Staatsministerium für Umwelt, Gesundheit und Verbraucherschutz

Gesundheitsstaatssekretär Otmar Bernhard, Bayerisches Staatsministerium für Umwelt, Gesundheit und Verbraucherschutz

Aids ist kein Randgruppenproblem, sondern eine unheilbare Krankheit, die jeden treffen kann

Berlin – Aids geht alle an und betrifft nicht nur Risikogruppen. Das machte Gesundheitsstaatssekretär Otmar Bernhard heute im Rahmen der Festveranstaltung zum 20jährigen Bestehen des FrauenGesundheitsZentrums in München eindringlich deutlich. Bernhard: "Aids bleibt ein Hauptproblem unserer Zeit. Weltweit, europaweit, deutschlandweit ? auch in Bayern. Aids ist behandelbar, aber nach wie vor nicht heilbar, einen Impfschutz gibt es noch nicht." Bayern geht die Bekämpfung von Aids daher schon immer offensiv an und setzt auf konsequente Prävention und Beratung Betroffener.
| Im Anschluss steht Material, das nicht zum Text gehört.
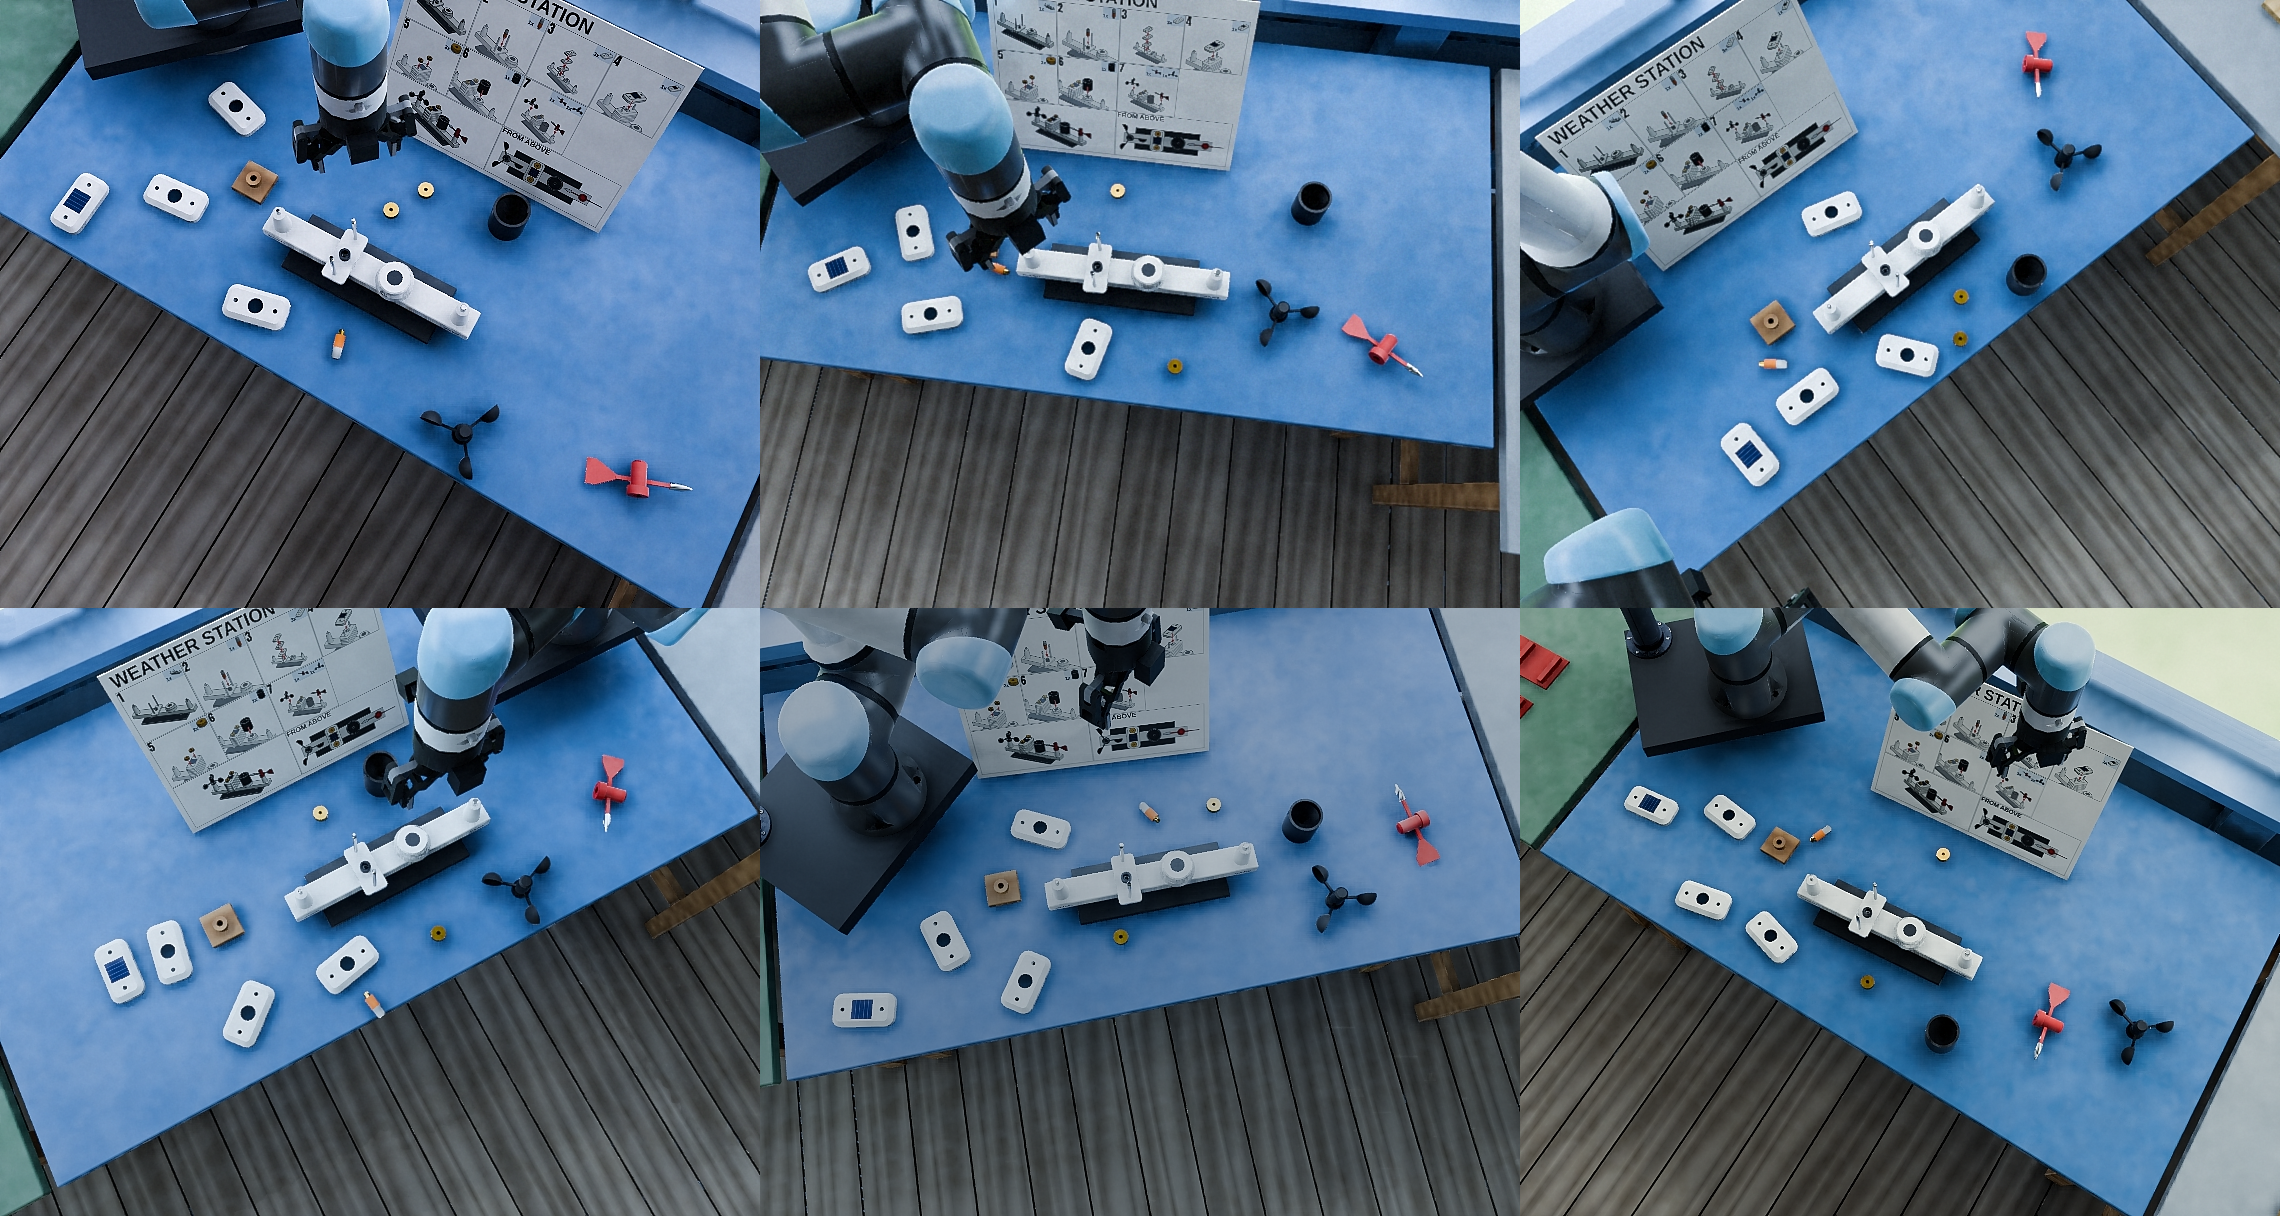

Der Staatssekretär dankte dem FrauenGesundheitsZentrum, das mit seinem speziellen Präventionsprogramm für Frauen und Mädchen, dieses Angebot sinnvoll ergänzt und frauenspezifisch vervollständigt.

Etwa 6.800 mit dem HI-Virus infizierte Menschen leben in Bayern, darunter 1.300 Frauen. Die Zahl der Neuinfektionen ist im Jahr 2005 leicht angestiegen ? auf rund 360. "Das Bewusstsein über die Bedrohung, insbesondere durch die steigende Zahl unentdeckter Infektionen, und die Gefährlichkeit dieser Krankheit darf nicht verloren gehen", so Bernhard. Zwar leben Infizierte länger und besser als früher, müssen aber intensive Therapien, auch mit teilweise erheblichen Nebenwirkungen, in Kauf nehmen. "Wir dürfen nicht zulassen, dass Aids aus unserem Bewusstsein verschwindet und der Schutz vernachlässigt wird. Hierdurch wird das eigene und das Leben des Partners bewusst und leichtfertig aufs Spiel gesetzt", so der Staatssekretär.